Luka Ivan Jukić is a freelance journalist based in Croatia.
ZAGREB — A land of receding democracy, reactionary populism and popular strongman rule — recent national election results have done little to counter this perception of Central Europe.
Just this week, for example, Hungary clashed with Brussels and 17 other EU members over a law widely condemned in Western Europe as targeting the LGBTQ+ community. Its Central European neighbors, however, disagree. They either remained silent or supportive.
But then there are the region’s capital cities, where voters have been putting in place a different type of politician, offering a very different image of the region.
In Poland last year, President Andrzej Duda, from the ruling Law and Justice Party (PiS), was narrowly reelected, solidifying the nationalist conservative party’s control over national institutions. His victory, however, was narrow. He finished just ahead of the liberal and avowedly pro-European mayor of Warsaw, Rafał Trzaskowski.
In Hungary, Prime Minister Viktor Orbán’s right-wing government has enjoyed a supermajority for years. Its support does not extend to Budapest, however, which is currently run by a Green-affiliated mayor, Gergely Karácsony.
The Czech Republic’s Russophile president, Miloš Zeman, and its populist billionaire prime minister, Andrej Babiš, are no models of liberalism either. But the mayor of Prague, Zdeněk Hřib, is a member of the Pirate party — a modern, left-of-center political force promoting environmentalism, e-democracy and government transparency.
The most recent addition to the ranks of these progressive Central European local leaders is Tomislav Tomašević, who was elected mayor of Zagreb just last month, providing a left-liberal foil to Croatia’s conservative national government. He enjoyed a landslide victory, with his ecosocialist Možemo! party clinching half the seats in the city assembly.
Victories like Tomašević’s should challenge the clichés commonly associated with Central Europe. This divide between liberal cities and the conservative countryside is familiar to residents of countries like the United States, the United Kingdom or France — but nobody singles those countries out as uniquely benighted.
Recent Central European history does, however, add an extra dimension to the phenomenon — one that makes the rise of these local politicians even more significant. While the ruling conservatives present the transition from communism as incomplete, necessitating a strong central government to push through needed reforms, liberals in urban centers see a different promise as unfulfilled by the region’s trajectory since 1989: that of a return to the West, which seems to drift further away with each passing year.
This makes the recent victories of these liberal opposition parties in the region’s capitals even more significant. Demographically, economically and politically, most Central European countries are extremely centralized. Control of the capital can provide a strong base of power to grow from — especially in a region with few multigenerational political parties. In Hungary, for example, nearly a third of the country lives in the capital. In Croatia, it’s over a quarter.

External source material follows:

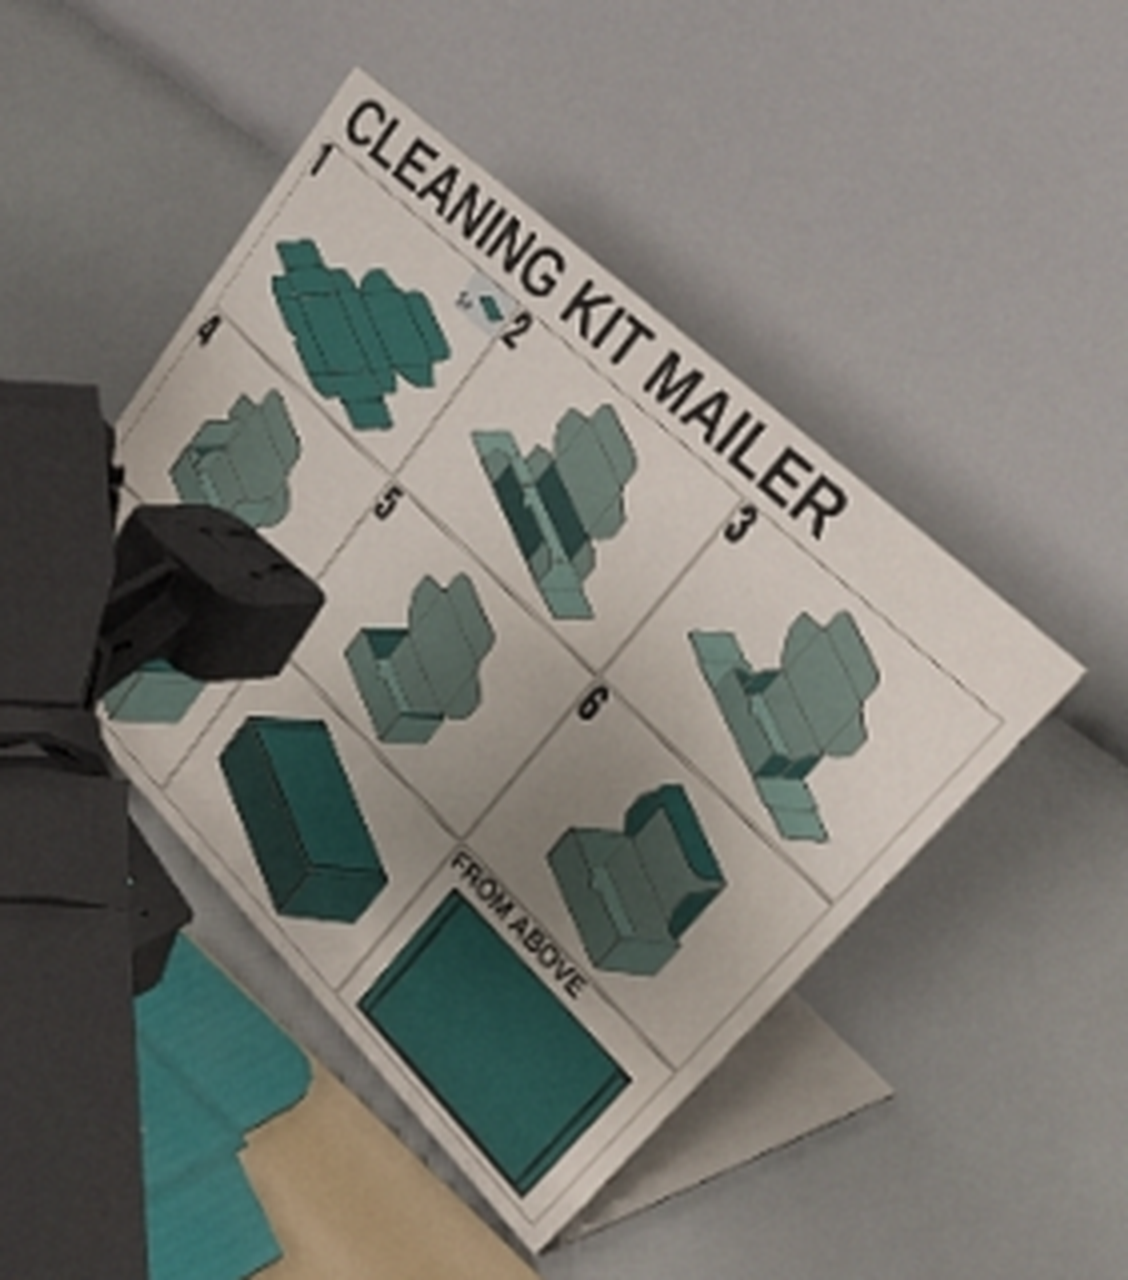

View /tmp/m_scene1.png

And increasingly, control over the capital city is setting the foundation for a larger challenge to national governments. In 2019, for example, the mayors of the capital cities of the Visegrád Group — Poland, Hungary, the Czech Republic and Slovakia — formed the “Pact of Free Cities” alliance, aimed at bypassing their populist national governments. Committing to the “common values of freedom, human dignity, democracy, equality, rule of law, social justice, tolerance and cultural diversity,” they reached out to Brussels to seek EU funding on their own.
More and more, these liberal figures are taking their politics national. Trzaskowski may not have won the presidency, but he came close. Gergely Karácsony’s mayorhsip in Budapest in 2019 was seen as a trial run for a pan-opposition effort to oust Orbán next year — possibly with the mayor of the capital city as the alliance’s standard-bearer. In the Czech Republic, the Pirates, in coalition with another liberal party, are currently leading the polls for October’s legislative election.
Last month’s election in Zagreb suggests Croatia is on a similar path, even if Možemo!’s national appeal is not yet widespread. Just as disillusionment with liberal revolution pushed many into the arms of parties like Fidesz and PiS, disillusionment with the conservative revolution is now clearly pushing the urban bourgeoisie into the arms of new, progressive parties offering to take the country in a new direction.
It’s too early to know whether they’ll succeed, but in the meantime, they at least show that another vision for the region is possible.